Large-scale model experiment and numerical simulation on convergence deformation of tunnel excavating in composite strata

Abstract

Abstract In this research, a large-scale model experiment was carried out to investigate the convergence deformation and failure characteristics of TBM (tunnel boring machine) excavation surrounding rock in deep buried composite strata. Based on the similar theory, the model test results show that the deformation of tunnel surrounding rock after excavation consists of two parts, instantaneous deformation and continuous creep deformation. When a circular tunnel is excavated in deep buried composite strata, the tunnel surrounding rock is firstly subjected to tensile failure on the soft rock side in the horizontal direction, and shear failure occurs at the top and bottom soft rock areas. With further increase of the external boundary load, the hard rock area of the tunnel in the horizontal direction suffers tensile damage due to stress concentration. Convergence deformation of the tunnel surrounding rock reaches the maximum value in the soft surrounding rock area.
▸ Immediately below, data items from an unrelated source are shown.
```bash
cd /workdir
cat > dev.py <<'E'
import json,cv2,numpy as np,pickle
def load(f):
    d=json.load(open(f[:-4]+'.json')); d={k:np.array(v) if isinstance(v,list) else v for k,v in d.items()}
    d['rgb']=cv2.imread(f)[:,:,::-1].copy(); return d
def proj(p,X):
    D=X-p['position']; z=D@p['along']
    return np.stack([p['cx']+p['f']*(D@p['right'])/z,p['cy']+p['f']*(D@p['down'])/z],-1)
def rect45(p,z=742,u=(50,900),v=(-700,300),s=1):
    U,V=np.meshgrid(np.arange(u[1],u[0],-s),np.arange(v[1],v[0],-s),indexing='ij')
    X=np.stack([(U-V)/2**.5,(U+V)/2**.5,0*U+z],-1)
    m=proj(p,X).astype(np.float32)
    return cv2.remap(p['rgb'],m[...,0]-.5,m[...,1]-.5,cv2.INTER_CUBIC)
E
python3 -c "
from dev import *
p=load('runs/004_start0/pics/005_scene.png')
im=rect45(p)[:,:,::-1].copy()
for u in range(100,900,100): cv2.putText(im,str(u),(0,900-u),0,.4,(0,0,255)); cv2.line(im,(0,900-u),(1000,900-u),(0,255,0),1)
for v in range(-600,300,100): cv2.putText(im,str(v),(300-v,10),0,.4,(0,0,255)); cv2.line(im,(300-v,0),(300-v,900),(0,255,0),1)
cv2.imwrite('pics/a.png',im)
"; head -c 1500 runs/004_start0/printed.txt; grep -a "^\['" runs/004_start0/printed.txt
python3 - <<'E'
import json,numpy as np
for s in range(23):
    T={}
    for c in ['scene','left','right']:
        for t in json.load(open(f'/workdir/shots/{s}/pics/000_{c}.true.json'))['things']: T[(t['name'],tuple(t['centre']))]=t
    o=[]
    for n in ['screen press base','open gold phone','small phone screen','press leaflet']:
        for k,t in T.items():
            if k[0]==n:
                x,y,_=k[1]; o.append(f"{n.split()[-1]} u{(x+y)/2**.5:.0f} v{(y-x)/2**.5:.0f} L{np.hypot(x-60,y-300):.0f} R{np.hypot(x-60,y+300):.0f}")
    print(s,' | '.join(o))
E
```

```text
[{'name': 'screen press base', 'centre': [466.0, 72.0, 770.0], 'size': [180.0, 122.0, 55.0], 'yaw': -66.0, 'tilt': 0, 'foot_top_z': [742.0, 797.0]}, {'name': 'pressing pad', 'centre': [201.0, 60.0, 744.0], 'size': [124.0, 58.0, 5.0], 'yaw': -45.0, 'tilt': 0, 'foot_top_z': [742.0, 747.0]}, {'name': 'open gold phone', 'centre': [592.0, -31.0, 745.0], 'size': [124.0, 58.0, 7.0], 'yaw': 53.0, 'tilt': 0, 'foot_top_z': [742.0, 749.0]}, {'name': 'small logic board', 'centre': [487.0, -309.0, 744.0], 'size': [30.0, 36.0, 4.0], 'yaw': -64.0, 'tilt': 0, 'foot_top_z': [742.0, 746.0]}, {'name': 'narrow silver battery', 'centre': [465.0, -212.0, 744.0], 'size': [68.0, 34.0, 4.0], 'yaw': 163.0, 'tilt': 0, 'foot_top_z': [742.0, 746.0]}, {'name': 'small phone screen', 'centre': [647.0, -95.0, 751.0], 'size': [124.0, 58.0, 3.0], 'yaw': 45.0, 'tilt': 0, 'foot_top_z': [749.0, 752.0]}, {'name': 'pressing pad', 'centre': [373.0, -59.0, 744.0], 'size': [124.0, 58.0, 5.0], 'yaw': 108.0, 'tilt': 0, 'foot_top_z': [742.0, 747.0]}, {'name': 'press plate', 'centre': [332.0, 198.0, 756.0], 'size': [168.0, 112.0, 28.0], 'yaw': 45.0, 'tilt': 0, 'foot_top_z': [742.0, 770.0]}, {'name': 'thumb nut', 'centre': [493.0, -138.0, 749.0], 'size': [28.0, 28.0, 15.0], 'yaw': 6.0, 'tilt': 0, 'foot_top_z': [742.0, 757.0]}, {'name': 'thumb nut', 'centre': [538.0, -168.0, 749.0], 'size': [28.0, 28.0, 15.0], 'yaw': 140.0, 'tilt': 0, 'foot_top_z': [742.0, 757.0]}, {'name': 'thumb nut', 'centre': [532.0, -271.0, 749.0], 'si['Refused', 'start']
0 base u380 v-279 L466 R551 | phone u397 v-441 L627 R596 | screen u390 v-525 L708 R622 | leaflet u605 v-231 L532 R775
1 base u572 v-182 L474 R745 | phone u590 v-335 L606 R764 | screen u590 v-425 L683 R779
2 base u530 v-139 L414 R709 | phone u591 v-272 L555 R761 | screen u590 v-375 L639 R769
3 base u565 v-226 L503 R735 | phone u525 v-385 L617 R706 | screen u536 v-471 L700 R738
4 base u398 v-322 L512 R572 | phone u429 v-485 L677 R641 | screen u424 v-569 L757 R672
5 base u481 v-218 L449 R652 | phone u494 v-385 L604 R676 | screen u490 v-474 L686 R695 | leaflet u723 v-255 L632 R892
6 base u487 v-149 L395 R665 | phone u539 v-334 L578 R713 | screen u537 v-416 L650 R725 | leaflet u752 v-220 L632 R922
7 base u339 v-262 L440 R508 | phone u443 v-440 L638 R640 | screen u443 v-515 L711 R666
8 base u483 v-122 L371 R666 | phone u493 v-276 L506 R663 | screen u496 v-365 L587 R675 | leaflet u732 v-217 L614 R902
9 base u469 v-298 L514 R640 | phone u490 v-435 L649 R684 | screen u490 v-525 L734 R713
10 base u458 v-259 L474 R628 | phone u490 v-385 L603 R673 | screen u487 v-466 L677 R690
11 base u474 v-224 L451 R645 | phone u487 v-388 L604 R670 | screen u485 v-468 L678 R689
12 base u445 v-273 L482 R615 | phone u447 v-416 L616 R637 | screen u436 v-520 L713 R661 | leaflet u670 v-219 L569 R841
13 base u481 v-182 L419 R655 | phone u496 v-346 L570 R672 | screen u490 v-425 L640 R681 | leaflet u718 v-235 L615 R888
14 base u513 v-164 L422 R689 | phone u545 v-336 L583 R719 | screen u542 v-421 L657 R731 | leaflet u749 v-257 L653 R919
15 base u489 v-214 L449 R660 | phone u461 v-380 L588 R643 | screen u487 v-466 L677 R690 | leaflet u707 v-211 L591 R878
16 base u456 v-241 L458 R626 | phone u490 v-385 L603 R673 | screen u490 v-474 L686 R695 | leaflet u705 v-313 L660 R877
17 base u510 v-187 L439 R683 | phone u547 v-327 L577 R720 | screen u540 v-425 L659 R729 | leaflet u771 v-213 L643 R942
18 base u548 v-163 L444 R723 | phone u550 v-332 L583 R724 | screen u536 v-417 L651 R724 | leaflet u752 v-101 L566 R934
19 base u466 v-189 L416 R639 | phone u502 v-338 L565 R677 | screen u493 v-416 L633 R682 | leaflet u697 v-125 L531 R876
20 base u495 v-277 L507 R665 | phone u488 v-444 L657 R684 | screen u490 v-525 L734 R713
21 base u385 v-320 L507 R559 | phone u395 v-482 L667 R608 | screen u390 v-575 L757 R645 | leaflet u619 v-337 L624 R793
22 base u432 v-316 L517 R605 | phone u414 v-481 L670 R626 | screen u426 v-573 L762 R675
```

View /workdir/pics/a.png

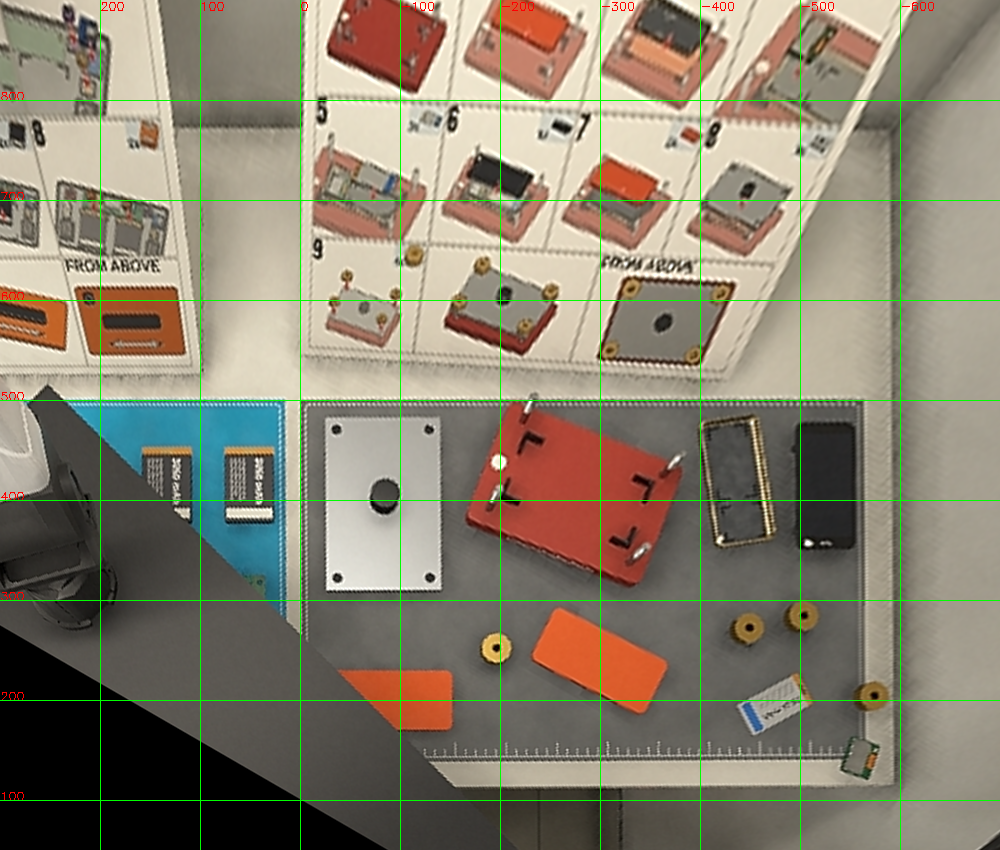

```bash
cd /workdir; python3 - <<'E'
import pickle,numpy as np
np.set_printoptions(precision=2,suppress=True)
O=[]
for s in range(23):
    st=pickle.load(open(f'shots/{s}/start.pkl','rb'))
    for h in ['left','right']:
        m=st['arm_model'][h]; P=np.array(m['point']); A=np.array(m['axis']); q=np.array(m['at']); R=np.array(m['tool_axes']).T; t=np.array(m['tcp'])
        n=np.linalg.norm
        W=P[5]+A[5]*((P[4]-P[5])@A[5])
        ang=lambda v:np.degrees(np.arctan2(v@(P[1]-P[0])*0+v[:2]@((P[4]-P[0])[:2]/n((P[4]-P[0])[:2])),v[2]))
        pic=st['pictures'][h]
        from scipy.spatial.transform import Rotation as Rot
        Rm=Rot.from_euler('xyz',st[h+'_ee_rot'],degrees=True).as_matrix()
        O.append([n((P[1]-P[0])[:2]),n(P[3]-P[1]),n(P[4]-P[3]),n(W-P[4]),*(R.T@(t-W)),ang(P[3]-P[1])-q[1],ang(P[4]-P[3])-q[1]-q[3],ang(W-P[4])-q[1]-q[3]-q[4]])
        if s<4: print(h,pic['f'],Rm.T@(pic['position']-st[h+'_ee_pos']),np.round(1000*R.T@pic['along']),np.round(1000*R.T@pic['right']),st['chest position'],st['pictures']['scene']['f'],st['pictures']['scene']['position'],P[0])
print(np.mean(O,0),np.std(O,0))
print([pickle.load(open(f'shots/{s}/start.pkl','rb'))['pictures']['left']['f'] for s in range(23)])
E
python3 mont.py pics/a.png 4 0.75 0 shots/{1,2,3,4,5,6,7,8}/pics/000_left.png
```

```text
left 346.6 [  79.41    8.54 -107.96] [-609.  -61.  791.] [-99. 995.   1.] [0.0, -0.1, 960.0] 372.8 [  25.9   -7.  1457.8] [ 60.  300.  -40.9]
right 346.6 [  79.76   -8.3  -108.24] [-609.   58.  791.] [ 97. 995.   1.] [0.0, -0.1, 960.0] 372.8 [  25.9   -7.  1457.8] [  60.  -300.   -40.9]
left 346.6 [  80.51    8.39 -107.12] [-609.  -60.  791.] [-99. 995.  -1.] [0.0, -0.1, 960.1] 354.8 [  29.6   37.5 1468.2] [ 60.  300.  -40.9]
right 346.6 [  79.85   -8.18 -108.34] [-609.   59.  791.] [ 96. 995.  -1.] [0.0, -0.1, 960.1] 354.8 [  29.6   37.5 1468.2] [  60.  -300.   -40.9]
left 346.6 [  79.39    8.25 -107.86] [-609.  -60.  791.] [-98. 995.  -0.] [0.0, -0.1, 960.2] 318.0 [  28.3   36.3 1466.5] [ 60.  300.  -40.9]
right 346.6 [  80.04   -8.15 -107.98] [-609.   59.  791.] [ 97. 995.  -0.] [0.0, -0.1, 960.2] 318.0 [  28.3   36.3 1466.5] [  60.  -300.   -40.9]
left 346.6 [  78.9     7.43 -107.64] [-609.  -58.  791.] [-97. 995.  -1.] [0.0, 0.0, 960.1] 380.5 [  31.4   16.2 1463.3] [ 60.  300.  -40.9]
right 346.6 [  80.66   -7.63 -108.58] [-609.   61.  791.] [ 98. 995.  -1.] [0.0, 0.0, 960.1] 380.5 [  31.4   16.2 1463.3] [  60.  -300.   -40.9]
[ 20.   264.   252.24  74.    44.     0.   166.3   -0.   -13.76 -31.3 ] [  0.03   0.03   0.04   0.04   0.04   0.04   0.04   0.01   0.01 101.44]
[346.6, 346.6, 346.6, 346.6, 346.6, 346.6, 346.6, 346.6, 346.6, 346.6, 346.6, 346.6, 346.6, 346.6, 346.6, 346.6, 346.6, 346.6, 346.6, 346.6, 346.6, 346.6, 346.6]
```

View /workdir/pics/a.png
And then, based on the proposed damage-softening constitutive model of rock, numerical simulations were conducted out by using the finite difference method in order to analyze the convergence deformation mechanism of tunnel excavating in composite strata. The numerical simulation analysis results show that the damage rule of tunnel surrounding rock is controlled simultaneously by stress and lithological characteristics, which agrees very well with the experimental results.